Whaaaaat?! I'm sorry OP but she sounds incredibly entitled.

ElbowsUpRising · 24/03/2025 19:26

MiddleAgedDread · 24/03/2025 19:24

Sounds like a good time to learn a lesson in life that you can’t have what you can’t afford! Has she not done any paid work during her undergrad degree if she was living at home? If not, I’d suggest she spends her summer wisely or she’s not going to have much to put on her cv when applying for graduate jobs.

She did work part time doing bar work until the start of year 3. She got very acutely ill with blood clots and had to stop work.

OP posts:
lucya66 · 24/03/2025 19:26

pay what you can afford is my advice.

also she might need some help with safety at university. Rapes mostly happen from known people after alcohol consumption, rather than strangers. If she’s worried about being raped you can help her with how to protect herself - such as for example not drinking too much so that she cant ever be taken advantage of by men. Also set up female friendship groups to walk each other home, ensure each other are safe.

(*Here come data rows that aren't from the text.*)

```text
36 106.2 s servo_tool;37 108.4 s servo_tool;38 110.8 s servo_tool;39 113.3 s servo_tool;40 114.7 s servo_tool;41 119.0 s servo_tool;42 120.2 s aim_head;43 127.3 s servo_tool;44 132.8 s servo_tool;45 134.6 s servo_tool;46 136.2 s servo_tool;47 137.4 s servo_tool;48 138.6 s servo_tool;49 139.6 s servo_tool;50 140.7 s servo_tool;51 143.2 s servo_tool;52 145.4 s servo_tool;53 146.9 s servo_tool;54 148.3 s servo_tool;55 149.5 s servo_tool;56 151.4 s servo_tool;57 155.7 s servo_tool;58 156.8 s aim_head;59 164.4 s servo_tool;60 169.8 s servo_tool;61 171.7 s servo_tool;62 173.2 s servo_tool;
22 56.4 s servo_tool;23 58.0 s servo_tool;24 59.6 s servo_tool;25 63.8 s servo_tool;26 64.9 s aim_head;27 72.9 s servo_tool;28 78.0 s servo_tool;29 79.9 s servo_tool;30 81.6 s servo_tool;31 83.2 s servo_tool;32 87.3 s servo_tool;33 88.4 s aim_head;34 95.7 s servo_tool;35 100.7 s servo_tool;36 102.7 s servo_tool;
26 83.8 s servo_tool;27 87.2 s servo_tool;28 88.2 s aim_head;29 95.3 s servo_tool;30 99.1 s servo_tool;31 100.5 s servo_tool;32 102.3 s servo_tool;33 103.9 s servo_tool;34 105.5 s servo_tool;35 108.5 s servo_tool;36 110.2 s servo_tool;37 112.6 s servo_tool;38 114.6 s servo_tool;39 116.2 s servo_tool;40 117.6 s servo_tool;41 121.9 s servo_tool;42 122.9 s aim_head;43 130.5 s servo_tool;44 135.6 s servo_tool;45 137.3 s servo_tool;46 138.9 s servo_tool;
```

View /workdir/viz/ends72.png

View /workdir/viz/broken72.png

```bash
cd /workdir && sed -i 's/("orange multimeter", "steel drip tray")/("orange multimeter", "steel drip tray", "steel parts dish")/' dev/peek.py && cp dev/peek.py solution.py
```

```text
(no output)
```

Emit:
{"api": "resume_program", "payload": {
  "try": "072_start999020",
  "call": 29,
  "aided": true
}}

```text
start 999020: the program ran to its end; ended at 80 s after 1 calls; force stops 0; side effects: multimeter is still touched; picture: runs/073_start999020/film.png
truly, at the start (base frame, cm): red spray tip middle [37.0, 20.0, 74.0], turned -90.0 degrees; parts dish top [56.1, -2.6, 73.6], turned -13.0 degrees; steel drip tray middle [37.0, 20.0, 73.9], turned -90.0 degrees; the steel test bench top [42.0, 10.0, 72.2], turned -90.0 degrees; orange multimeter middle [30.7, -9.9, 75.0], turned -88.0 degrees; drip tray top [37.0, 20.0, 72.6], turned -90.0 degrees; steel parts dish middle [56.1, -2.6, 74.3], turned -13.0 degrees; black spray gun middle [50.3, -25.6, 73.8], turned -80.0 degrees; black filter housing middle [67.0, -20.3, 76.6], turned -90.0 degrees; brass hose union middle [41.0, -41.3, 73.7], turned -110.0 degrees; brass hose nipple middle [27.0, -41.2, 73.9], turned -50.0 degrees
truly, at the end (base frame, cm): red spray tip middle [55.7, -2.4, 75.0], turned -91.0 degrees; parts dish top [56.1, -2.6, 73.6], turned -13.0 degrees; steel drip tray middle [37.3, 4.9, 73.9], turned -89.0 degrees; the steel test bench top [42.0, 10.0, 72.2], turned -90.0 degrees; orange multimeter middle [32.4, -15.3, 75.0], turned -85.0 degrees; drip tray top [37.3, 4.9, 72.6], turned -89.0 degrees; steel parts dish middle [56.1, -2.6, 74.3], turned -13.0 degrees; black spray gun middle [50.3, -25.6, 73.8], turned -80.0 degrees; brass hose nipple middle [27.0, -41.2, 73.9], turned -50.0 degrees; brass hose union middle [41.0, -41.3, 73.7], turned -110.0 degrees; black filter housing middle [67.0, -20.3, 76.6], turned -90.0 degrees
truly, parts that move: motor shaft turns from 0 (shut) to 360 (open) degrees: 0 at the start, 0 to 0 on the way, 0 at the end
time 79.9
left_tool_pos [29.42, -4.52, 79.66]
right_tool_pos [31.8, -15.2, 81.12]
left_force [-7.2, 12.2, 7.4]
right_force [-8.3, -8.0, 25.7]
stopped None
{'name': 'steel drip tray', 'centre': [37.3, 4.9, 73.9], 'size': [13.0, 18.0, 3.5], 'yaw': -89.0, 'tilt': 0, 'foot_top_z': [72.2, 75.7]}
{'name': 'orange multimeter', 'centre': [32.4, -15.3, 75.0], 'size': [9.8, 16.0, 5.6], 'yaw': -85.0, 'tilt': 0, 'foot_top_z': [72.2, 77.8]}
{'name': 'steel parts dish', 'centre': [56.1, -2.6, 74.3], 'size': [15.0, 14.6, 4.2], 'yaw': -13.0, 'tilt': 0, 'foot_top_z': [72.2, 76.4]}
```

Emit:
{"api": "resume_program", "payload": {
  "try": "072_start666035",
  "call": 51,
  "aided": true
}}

hope she is ok and when she’s used to the city, she feels better.

MumCanIHaveASnackPlease · 24/03/2025 19:27

Interesting how she can galavant off on loads of Holidays and travel no problem but can’t work “because of fibromyalgia”

Also no concerns with getting raped in various parts of the world but terrified of big bad Manchester.

Raindropsandeardrops · 24/03/2025 19:27

In regards to the buses, I can't drive for medical reasons and use the buses all the time including university areas and city centre and have never had any issues.
My child travelled six miles to school on them also for years.

I'm not saying there are never weirdos because there are weirdos everywhere but no more than any where else.

ElbowsUpRising · 24/03/2025 19:28

Oldrunner · 24/03/2025 19:25

Sorry I don't understand- why on earth are you giving her 20 k for holidays and not saving that to fund her masters? She is being a spoilt brat buy you are enabling her behaviour.
Try saying no

The money was in an account in her name which sadly went to her without me realising when she was 18yo. I didn’t realise I lost control of it on her 18th birthday. So she got it, promised me she wouldn’t touch it until she was ready to buy a house.